Google CEO Pichai takes helm of parent Alphabet

December 04, 2019 09:41
Google boss Sundar Pichai will now also have the title of CEO at parent company Alphabet. Photo: Reuters

Google Chief Executive Sundar Pichai will replace Larry Page as CEO of parent Alphabet Inc, extending a long retreat from public roles and active management by Page and Sergey Brin at the company they co-founded 21 years ago, Reuters reports.

"While it has been a tremendous privilege to be deeply involved in the day-to-day management of the company for so long, we believe it's time to assume the role of proud parents — offering advice and love, but not daily nagging!" Page and Brin wrote in a blog post on Tuesday.

Streamlining management could help Alphabet better respond to the challenges and focus on growing profits.

Alphabet, which owns more than a dozen companies including self-driving car technology business Waymo and health care software company Verily, emerged in 2015 as part of a restructuring of Google.

Page, who is known for having big expectations and strong thoughts on technological details, had wanted to focus on developing those newer businesses, which collectively lose money.

He left Alphabet’s biggest and most profitable unit, Google, to Pichai. Brin had stayed on as Alphabet’s president, spending some time on robotics and other research projects.

Page and Brin will remain directors, but will cede their CEO and president titles, respectively, immediately, Alphabet said.

The president role will not be filled, the company said, describing the changes as long discussed.

Page’s voice has been impaired for years because of a chronic condition, but his health did not play a role in the decision to step aside, Alphabet said.

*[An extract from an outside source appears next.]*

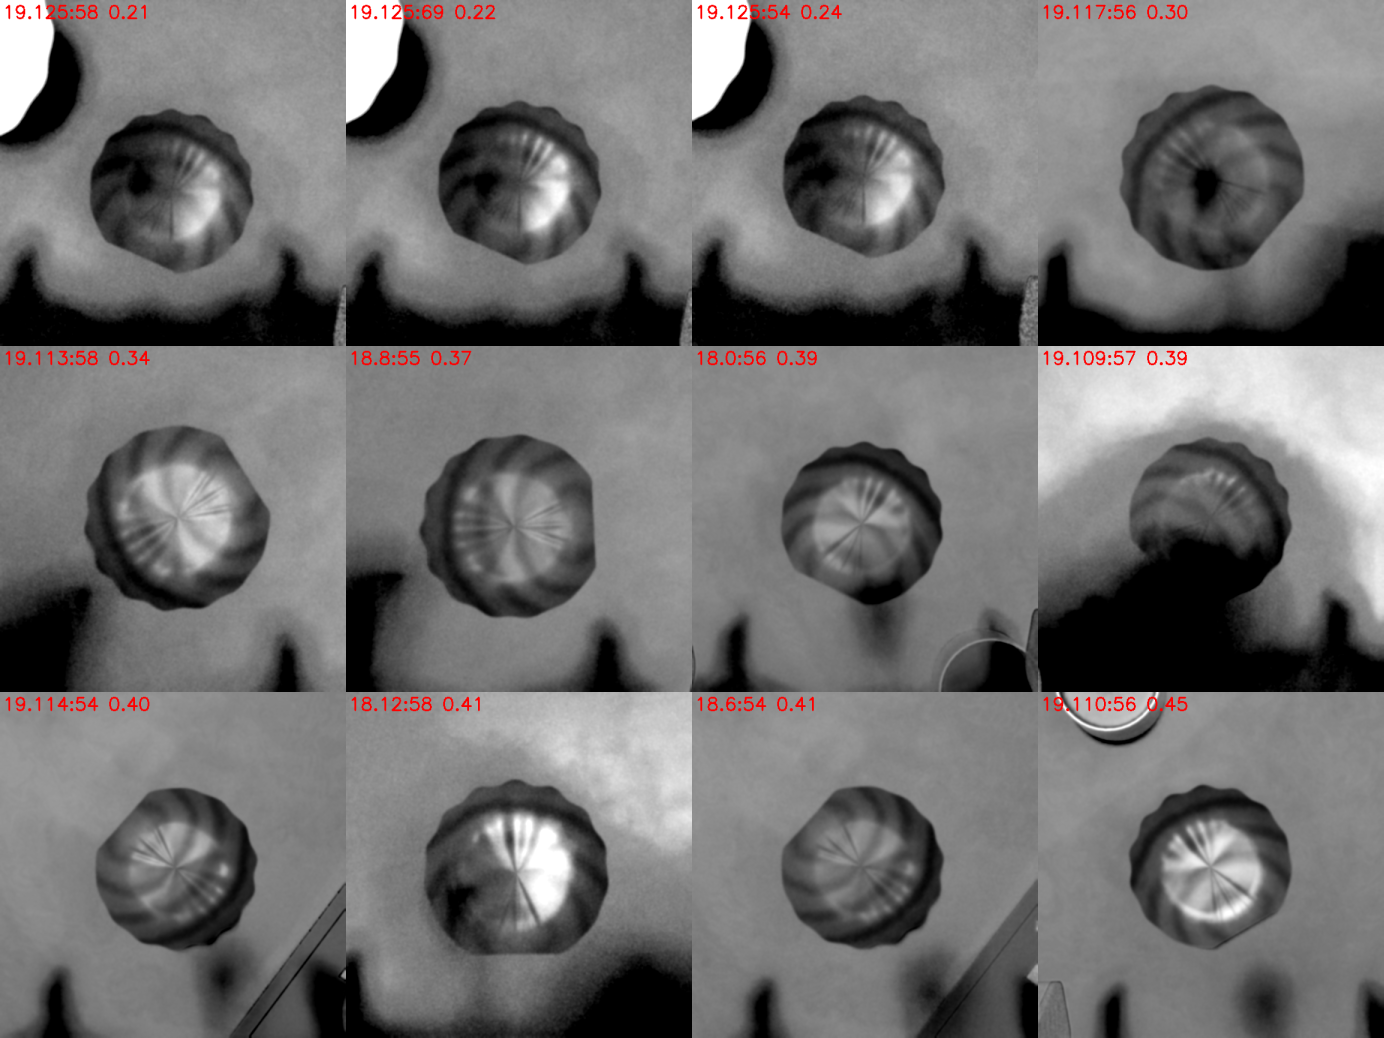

“With Alphabet now well-established, and Google and the Other Bets operating effectively as independent companies, it’s the natural time to simplify our management structure,” the co-founders said.

“We are deeply committed to Google and Alphabet for the long term.”

While publicly stepping back, the co-founders still control more than 51 percent of shares.

As of April, Page held 26.1 percent of Alphabet’s total voting power, Brin 25.25 percent and Pichai less than 1 percent, Reuters noted.